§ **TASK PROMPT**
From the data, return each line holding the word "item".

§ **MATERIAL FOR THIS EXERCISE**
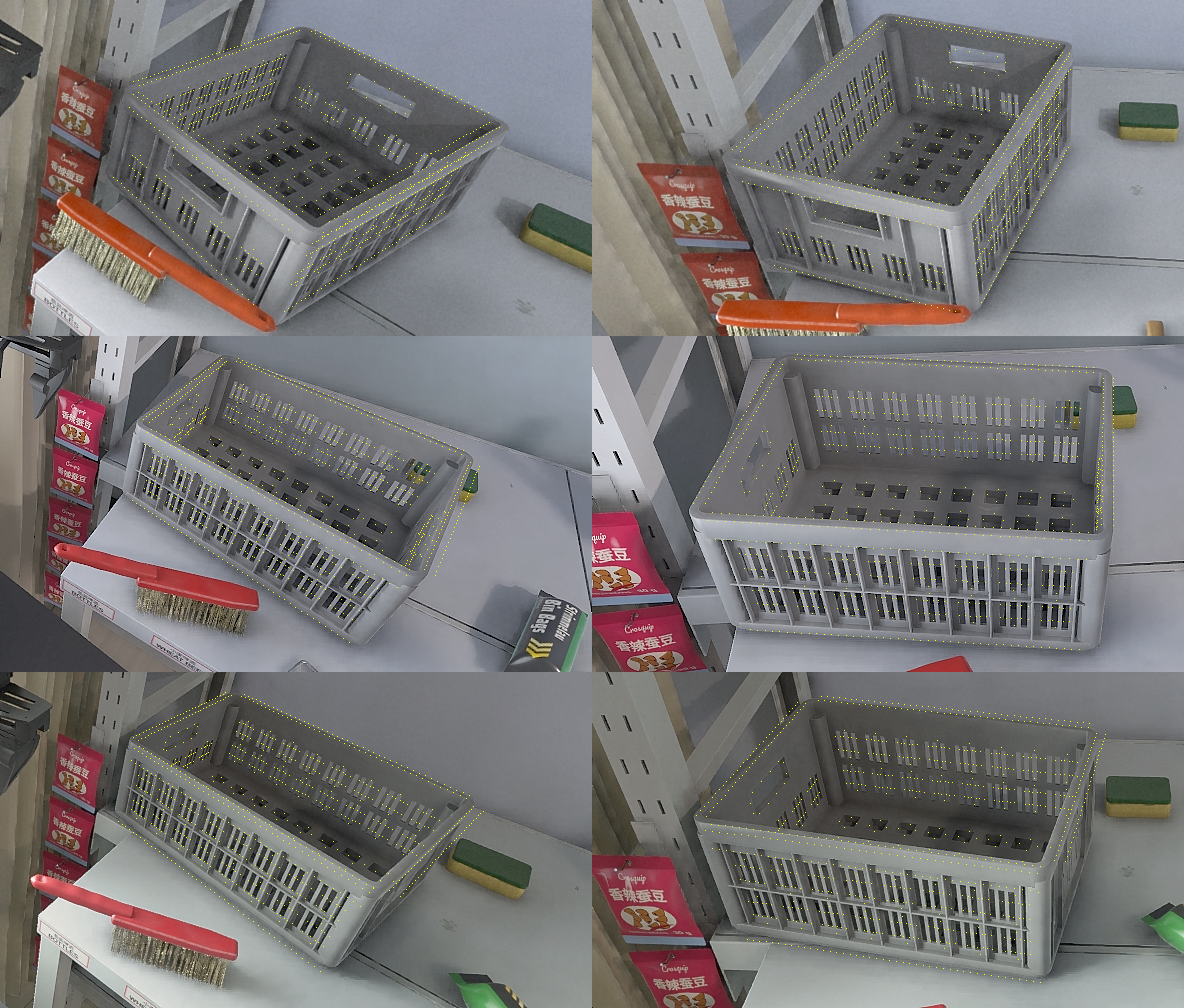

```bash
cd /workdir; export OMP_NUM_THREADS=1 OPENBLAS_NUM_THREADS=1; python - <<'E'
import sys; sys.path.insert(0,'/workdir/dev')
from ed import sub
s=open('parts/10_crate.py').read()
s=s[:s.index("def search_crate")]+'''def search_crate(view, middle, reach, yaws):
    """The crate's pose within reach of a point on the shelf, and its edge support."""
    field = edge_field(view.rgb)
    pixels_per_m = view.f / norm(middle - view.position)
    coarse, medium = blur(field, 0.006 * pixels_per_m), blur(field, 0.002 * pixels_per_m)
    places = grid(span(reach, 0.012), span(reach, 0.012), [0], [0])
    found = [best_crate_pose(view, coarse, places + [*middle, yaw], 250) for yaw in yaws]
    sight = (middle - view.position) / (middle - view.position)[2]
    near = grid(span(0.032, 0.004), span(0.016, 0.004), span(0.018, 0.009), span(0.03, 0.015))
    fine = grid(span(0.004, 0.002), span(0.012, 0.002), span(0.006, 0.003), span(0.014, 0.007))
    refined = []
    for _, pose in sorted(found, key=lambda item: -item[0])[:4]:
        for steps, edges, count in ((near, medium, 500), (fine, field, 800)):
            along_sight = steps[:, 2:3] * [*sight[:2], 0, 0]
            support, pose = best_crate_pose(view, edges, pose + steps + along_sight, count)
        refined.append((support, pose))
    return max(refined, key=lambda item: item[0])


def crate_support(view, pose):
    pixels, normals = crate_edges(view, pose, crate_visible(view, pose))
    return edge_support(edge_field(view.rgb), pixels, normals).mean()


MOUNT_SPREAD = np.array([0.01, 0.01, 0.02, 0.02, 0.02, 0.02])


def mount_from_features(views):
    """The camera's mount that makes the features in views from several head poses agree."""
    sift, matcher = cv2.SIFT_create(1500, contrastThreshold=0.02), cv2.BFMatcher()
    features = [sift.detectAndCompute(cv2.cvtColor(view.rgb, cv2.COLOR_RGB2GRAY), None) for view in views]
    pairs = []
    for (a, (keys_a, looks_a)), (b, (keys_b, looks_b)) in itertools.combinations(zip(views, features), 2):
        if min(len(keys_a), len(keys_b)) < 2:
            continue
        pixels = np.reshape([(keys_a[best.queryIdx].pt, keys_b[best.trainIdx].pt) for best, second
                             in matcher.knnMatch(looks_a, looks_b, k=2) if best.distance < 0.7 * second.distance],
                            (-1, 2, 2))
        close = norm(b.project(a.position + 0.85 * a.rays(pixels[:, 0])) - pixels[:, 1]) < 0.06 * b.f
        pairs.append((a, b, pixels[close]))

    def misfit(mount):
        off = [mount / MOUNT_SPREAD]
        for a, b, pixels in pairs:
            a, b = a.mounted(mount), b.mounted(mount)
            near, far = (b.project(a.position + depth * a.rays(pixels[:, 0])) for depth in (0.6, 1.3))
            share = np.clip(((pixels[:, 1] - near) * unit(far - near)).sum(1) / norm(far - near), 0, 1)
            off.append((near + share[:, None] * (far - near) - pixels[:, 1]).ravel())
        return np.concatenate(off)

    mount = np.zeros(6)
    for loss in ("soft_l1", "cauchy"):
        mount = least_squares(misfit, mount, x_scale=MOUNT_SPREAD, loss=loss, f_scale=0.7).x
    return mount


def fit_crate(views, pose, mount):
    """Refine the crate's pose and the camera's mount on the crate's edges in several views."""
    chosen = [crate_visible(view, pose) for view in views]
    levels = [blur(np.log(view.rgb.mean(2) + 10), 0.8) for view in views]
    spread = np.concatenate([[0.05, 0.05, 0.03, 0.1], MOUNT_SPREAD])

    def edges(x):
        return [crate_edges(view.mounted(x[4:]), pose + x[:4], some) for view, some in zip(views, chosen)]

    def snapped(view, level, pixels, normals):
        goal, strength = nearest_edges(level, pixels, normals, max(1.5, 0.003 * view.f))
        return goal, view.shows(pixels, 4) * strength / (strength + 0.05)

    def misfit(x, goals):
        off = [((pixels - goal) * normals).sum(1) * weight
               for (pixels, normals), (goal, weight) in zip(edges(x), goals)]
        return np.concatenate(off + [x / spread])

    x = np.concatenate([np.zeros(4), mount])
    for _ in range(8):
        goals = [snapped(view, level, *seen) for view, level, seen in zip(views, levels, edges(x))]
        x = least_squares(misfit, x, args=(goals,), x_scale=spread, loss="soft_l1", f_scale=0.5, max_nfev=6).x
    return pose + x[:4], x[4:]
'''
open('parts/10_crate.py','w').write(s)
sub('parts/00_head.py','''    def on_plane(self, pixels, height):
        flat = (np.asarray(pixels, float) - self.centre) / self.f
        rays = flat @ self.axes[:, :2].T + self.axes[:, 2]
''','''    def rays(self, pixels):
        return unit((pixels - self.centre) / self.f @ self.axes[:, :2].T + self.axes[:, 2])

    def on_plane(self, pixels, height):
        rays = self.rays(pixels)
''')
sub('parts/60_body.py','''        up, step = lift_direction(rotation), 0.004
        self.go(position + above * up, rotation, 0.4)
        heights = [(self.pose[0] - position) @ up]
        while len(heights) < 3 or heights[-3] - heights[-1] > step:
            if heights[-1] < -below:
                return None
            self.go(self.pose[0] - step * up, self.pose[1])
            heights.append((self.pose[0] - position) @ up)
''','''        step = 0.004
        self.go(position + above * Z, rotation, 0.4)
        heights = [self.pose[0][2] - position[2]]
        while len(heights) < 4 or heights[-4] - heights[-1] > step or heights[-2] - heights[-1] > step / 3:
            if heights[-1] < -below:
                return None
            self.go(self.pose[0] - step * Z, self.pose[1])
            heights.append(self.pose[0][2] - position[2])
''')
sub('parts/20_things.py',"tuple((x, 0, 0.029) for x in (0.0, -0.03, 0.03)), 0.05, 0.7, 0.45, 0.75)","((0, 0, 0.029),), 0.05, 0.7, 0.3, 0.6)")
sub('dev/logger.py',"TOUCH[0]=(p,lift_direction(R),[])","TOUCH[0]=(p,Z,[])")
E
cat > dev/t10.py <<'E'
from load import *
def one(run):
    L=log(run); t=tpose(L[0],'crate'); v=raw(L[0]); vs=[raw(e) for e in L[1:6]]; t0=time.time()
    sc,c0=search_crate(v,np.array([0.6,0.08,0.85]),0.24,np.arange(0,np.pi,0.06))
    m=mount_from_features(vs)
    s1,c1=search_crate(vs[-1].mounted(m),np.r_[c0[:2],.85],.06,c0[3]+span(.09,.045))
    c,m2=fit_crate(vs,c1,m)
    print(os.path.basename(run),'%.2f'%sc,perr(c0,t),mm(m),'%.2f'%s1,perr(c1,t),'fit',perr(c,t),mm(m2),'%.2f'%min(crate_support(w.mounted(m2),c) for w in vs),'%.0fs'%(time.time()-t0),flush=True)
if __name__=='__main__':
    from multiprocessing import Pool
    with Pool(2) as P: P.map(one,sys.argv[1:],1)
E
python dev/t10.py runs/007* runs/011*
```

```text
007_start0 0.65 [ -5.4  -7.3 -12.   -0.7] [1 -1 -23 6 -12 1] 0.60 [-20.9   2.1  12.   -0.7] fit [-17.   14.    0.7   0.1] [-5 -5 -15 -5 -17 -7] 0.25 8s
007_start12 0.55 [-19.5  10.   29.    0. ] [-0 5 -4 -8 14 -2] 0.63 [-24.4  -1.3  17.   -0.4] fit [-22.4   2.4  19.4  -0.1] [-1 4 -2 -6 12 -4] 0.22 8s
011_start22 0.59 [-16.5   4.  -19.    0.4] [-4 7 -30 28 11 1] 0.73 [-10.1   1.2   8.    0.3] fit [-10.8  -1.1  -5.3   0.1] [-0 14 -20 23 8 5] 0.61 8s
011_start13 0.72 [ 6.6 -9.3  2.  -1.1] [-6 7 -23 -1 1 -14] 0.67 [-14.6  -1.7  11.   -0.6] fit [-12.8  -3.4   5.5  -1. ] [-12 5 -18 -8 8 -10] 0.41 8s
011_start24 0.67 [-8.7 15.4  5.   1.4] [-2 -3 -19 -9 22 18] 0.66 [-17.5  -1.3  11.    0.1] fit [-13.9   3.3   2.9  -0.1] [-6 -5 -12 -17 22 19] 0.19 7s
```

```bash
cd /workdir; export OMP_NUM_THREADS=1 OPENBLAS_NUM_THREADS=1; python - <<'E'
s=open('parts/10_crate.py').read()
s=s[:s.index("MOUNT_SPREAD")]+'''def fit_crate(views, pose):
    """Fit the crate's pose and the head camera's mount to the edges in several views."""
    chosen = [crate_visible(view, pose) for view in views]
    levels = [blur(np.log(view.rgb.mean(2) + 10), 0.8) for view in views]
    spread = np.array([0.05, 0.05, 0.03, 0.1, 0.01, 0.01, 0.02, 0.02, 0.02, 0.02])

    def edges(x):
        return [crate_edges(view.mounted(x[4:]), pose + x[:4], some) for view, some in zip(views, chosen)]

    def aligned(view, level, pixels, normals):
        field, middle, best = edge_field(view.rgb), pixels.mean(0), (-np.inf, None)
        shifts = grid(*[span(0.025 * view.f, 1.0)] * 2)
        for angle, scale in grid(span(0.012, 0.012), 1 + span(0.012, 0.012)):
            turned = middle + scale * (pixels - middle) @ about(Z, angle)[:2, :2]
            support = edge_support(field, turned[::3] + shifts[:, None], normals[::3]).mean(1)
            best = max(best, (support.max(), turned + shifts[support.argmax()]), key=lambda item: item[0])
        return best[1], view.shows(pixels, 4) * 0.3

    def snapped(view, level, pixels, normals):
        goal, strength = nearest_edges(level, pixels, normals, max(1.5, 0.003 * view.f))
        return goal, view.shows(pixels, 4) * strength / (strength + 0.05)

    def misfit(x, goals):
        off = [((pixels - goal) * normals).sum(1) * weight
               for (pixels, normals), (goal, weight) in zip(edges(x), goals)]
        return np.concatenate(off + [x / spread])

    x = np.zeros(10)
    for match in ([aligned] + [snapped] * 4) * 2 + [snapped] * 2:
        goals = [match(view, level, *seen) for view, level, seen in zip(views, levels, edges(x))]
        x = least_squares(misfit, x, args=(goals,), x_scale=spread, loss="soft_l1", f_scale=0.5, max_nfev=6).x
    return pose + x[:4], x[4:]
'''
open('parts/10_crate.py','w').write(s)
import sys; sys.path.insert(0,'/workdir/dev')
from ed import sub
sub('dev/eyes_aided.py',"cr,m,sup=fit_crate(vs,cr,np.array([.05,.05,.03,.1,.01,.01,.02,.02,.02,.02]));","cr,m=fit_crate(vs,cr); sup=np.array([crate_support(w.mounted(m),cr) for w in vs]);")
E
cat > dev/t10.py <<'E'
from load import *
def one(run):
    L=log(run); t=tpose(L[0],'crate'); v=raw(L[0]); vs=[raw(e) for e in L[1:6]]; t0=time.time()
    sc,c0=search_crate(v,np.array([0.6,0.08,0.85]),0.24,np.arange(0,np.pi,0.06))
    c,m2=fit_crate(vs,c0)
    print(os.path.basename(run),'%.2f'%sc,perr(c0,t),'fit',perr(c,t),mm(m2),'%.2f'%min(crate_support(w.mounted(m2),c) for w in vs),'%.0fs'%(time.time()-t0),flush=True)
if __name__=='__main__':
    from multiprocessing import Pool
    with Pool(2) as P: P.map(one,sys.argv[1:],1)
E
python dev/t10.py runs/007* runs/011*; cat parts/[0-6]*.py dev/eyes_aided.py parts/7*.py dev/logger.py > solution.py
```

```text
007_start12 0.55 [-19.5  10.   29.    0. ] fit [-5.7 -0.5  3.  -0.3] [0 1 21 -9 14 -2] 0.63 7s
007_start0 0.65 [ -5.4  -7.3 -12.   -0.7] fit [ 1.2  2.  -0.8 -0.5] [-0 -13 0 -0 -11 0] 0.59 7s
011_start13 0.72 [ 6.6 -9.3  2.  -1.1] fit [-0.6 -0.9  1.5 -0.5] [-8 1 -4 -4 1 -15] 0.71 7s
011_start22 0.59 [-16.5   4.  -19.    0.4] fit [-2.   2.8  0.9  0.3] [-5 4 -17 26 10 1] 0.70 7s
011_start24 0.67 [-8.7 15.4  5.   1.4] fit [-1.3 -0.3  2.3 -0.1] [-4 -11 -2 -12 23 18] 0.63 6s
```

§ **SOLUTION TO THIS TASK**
    for _, pose in sorted(found, key=lambda item: -item[0])[:4]:
    return max(refined, key=lambda item: item[0])
            best = max(best, (support.max(), turned + shifts[support.argmax()]), key=lambda item: item[0])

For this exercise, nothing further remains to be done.